MOSCOW (MRC) -- Crude prices inched lower on 22 July as the market balanced talks of further US stimulus spending supported against rising US crude production and heightened US-China tensions, reported S&P Global.
NYMEX September WTI settled 2 cents lower at USD41.90/b and ICE September Brent gave back 3 cents to settle at USD44.29/b.
Oil prices pulled off morning lows following reports that Senate Republicans are considering an at least partial extension of the enhanced unemployment benefits that expire this month.
"We are seeing a bit of a rally on optimism that Congress can get some kind of short-term deal done to put money in the hands of consumers," Price Futures Group senior market analyst Phil Flynn said. "The theory being that those consumers will then put some of that money into their gas tanks and that should help those gasoline demand numbers."
NYMEX August RBOB settled up 31 points at USD1.2828/gal while August ULSD settled 93 points lower at USD1.2707/gal.
Oil futures came under pressure early in the session amid concerns that rising US-China tensions could threaten the Phase One trade deal between the two countries.
The US State Department early July 22 ordered Beijing to close its Houston, Texas consulate within 72 hours, according to media reports. The move marked an escalation of the already strained US-China relations after months of US President Donald Trump chiding Beijing for its handling of the COVID-19 coronavirus outbreak and blaming China for the global spread of the disease.
However, the downside price pressure was limited by the belief that Trump, who faces re-election this fall, is unlikely to allow trade tensions to cloud market outlooks, analysts said.
"The main takeaway is that while this looks like it is escalating pretty quickly, the general belief is still that we will not see complete deterioration of this relationship," OANDA senior market analyst Edward Moya said.

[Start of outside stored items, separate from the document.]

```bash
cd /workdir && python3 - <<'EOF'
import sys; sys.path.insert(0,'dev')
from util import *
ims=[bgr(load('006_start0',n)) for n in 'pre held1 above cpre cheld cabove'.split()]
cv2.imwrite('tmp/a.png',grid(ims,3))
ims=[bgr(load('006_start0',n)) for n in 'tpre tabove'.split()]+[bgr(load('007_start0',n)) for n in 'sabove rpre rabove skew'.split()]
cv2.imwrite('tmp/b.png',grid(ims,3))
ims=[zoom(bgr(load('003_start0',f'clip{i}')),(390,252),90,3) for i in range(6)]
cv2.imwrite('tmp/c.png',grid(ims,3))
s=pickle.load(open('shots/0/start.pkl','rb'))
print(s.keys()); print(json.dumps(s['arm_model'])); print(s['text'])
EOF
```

"(President Trump) needs a stronger economy and can't afford China not living up to the trade deal, so we are ultimately going to see this de-escalate eventually," he added.
Markets were also balancing a bearish US inventory report showing crude stockpiles climbed 4.89 million barrels and crude production ticked 100,000 b/d higher in the week ended July 17. But the top-line crude build was partially offset by steep declines in gasoline inventories, which fell 1.8 million barrels last week, putting stockpiles just 6.9% above the five-year average, in from as much as 12.6% in mid-April.
Looking forward, Tropical Depression seven was upgraded to Tropical Storm Gonzalo early July 22 as the storm's wind speed picked up to 75 miles an hour, and expectations are for it to reach hurricane status by July 23, according to the National Hurricane Center data.
Current NHC predictions have Gonzalo moving over Trinidad and Tobago and Venezuela by early July 26 morning into the mouth of the southern Gulf of Mexico.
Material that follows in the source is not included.